A literature discussion has been developed for two courses: (i) a more basic set of questions appropriate for a sophomore level course or, possibly, a one semester upper level course that does not spend much time on organometallics, and (ii) an in-depth, in- and out-of-class set of assignments appropriate for an organometallics unit or course. Both sets of questions explore the mechanism of olefin metathesis in first- and second-generation Grubbs catalysts using a variety of spectroscopic kinetic techniques that were presented in the paper Sanford, M. S.; Love, J. A.; Grubbs, R. H. J. Am. Chem. Soc. 2001, 123, 6543-6554 (doi: 10.1021/ja010624k).
A student should be able to do the following after completing this LO:
Identify and discuss the importance of an olefin metathesis reaction.
Distinguish between Fischer- and Schrock-type carbenes and count electrons in complexes featuring these ligands.
Predict Ia vs. Id mechanisms based on electron counting.
Discuss why 31P and 1H NMR, and UV-Vis, were appropriate spectroscopic techniques for measuring kinetics in these systems.
Explain how variations in the catalyst (halide, carbene substituent, phosphine substituent, phosphine vs. NHC, etc.) affect ligand exchange.
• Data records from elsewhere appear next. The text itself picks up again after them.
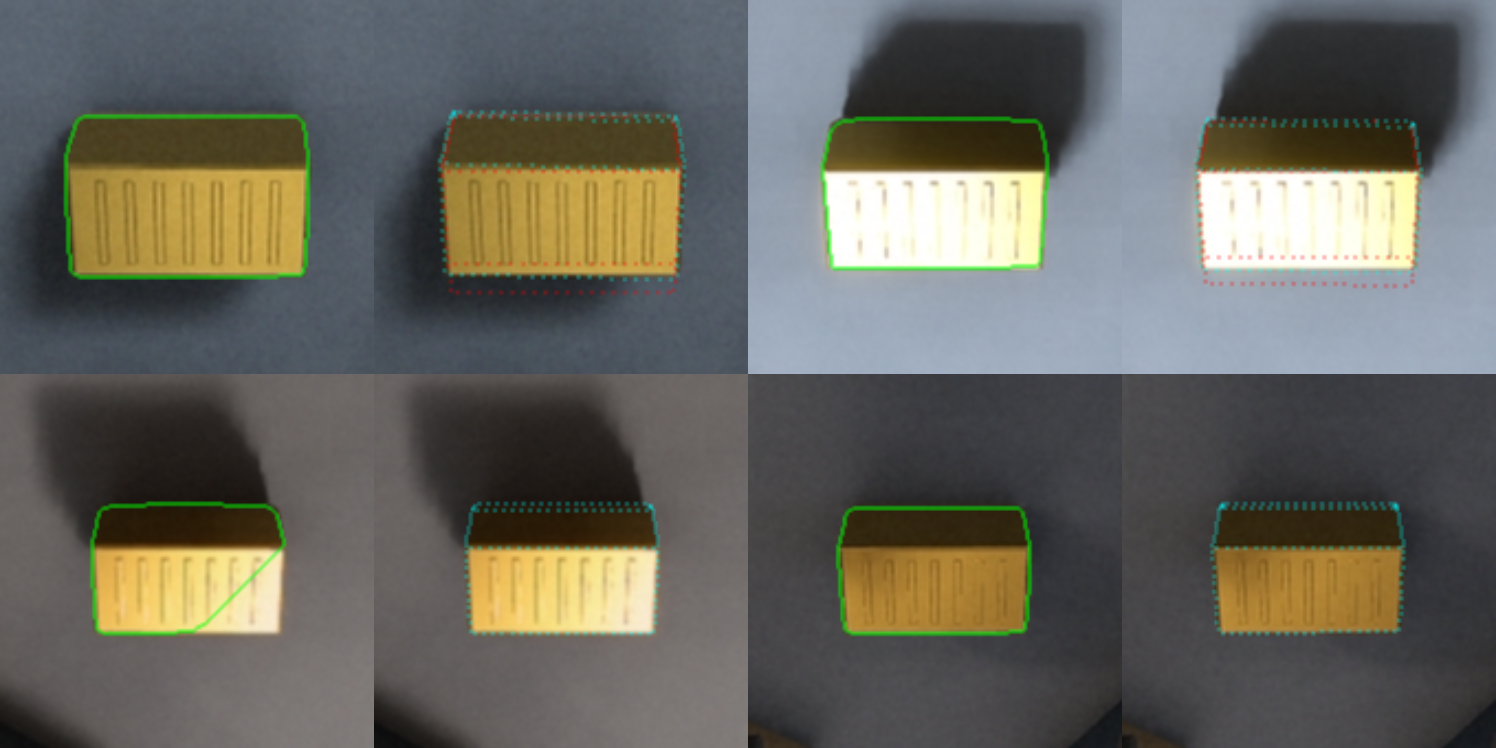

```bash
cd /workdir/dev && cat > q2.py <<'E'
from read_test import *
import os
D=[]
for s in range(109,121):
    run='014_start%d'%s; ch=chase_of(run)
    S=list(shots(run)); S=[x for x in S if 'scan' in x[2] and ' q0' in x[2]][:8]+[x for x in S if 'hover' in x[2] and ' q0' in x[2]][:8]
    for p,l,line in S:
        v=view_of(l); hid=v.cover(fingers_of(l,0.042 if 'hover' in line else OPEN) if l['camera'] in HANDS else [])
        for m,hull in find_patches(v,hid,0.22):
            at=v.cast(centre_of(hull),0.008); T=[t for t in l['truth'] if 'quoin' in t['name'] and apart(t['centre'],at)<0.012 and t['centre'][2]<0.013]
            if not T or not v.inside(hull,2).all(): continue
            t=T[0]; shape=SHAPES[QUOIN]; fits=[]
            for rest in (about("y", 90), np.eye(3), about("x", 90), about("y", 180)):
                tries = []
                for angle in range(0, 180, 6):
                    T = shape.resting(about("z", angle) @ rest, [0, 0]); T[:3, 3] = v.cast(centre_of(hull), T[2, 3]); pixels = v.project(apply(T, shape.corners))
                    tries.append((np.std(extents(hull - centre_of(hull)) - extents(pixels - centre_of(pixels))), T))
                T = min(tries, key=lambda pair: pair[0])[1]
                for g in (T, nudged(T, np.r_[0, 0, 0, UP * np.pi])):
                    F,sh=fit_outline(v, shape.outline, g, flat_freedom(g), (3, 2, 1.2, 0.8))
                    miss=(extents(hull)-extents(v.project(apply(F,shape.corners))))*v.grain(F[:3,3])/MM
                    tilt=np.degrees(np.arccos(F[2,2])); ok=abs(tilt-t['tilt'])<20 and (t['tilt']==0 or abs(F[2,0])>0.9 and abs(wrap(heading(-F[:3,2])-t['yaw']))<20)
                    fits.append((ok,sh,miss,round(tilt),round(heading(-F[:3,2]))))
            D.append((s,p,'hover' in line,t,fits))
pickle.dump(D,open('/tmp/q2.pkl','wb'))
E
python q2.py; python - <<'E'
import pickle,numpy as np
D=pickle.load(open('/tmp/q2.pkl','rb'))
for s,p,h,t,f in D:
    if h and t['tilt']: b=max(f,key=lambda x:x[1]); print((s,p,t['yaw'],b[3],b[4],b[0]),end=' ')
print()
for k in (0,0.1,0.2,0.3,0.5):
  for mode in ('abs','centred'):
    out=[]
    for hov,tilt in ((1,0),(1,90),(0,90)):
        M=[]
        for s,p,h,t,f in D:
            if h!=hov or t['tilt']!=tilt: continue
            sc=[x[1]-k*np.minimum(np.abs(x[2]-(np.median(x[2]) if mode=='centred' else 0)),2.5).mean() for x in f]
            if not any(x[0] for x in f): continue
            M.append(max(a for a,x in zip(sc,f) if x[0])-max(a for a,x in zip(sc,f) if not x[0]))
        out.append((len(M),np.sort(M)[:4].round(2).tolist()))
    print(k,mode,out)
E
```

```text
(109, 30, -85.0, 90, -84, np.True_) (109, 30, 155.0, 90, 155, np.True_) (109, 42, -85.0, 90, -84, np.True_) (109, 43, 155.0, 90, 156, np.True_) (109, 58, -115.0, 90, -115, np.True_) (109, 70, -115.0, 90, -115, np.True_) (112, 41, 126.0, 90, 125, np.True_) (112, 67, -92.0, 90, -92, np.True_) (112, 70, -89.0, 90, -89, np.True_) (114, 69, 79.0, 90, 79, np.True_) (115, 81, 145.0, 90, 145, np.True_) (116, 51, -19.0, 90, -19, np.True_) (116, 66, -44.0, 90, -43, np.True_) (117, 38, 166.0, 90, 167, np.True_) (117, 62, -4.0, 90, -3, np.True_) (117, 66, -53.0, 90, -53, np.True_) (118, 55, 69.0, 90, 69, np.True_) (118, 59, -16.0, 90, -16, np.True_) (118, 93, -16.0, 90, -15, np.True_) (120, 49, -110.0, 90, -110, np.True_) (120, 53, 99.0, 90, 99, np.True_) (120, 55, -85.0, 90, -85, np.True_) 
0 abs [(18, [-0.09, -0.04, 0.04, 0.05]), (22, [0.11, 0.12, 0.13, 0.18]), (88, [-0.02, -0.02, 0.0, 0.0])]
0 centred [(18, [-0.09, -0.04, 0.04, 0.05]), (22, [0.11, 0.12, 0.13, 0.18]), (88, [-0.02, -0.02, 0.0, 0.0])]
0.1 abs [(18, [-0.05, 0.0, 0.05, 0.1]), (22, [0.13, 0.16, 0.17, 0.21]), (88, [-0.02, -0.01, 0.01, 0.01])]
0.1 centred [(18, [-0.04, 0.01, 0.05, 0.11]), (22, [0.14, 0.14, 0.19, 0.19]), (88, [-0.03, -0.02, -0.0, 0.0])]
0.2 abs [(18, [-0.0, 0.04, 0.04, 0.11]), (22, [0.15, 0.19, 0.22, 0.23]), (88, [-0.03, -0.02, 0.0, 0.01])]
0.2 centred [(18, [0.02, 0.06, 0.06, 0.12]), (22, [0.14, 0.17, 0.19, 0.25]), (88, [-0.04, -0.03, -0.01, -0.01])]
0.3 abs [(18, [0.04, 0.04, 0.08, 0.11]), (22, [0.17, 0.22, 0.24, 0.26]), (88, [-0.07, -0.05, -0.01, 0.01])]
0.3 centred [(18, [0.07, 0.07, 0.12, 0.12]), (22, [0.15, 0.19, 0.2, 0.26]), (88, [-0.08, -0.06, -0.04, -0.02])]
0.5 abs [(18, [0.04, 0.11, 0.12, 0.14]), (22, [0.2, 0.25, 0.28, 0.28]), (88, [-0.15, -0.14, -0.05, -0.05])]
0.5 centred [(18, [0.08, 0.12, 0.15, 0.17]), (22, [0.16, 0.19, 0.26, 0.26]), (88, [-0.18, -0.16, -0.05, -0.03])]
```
Describe why the second-generation catalysts outperform the first-generation catalysts based on olefin binding vs. phosphine loss (in contrast to the historical reasons for their design), and why trans- effect arguments do not apply to the Grubbs system.
Two of us ran portions of these (they were not complete) in Fall 2016. Both of us noted that students were confused by the NHC representation in the manuscript because the authors assume that the reader knows there is no H on the carbene carbon, yet one would predict a H there based on the line structure formalism.
It is important to point out to students that the work here represents only the first 1-2 steps of the overall mechanism of olefin metathesis. There is a question in both the basic and advanced exercises that has students analyze the metallacyclobutane intermediate, but this species is formed later in the mechanism than any of the work presented here.